I don't want to bore people breaking down every metric on Baseball Savant and explain why it's a good indicator of regression. I'll just put it simply- Bryce Elder does not miss enough bats to sustain this pace. His 6.8 K/9 just won't cut it come playoff time. He's more than done his job this season, and assuming Max Fried comes back healthy, Bryce Elder being a Game Four starter in a postseason series is very appealing. He's still good, but he's not a top-of-the-rotation guy.

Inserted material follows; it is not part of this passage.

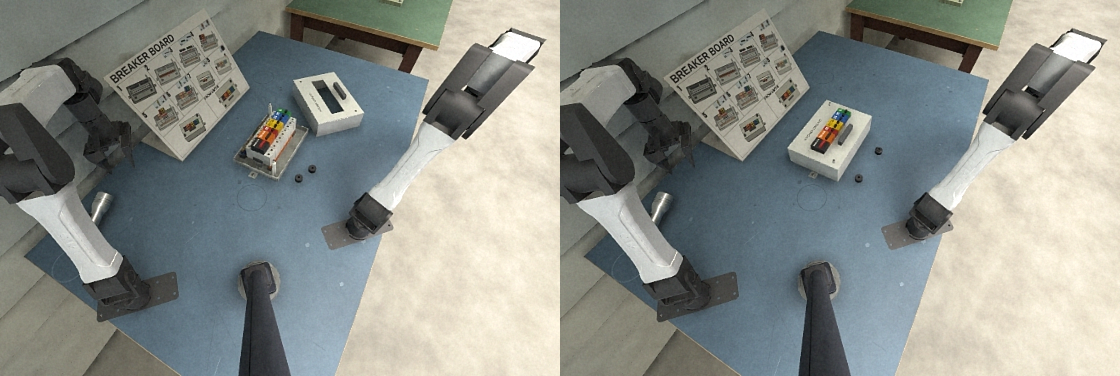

Geraldo Perdomo, Infielder, Arizona Diamondbacks

I'm cheating a little bit with this pick because Perdomo's regression has already begun. His OPS over the last eight games of the first half was .303. The Diamondbacks have had a surprising first half, and Perdomo's out-of-nowhere ascension has helped put them at the top of the NL West standings. Perdomo may have been the worst offensive player in the sport last year, putting up a 58 OPS+ in 148 games. He's flipped the switch this season, but is it sustainable? I think not. Perdomo has developed an excellent feel for the strike zone. Even if he's not getting hits, he's working counts and putting together good at-bats. He does everything right except hit the ball hard. He's in the 1st percentile in average exit velocity, the 10th percentile in max exit velocity, and the 5th percentile in xBA. His walk rate has gone up significantly over the last year, so I don't see Perdomo reverting to being the offensive liability he was in 2022, but he won't be able to sustain his All-Star numbers.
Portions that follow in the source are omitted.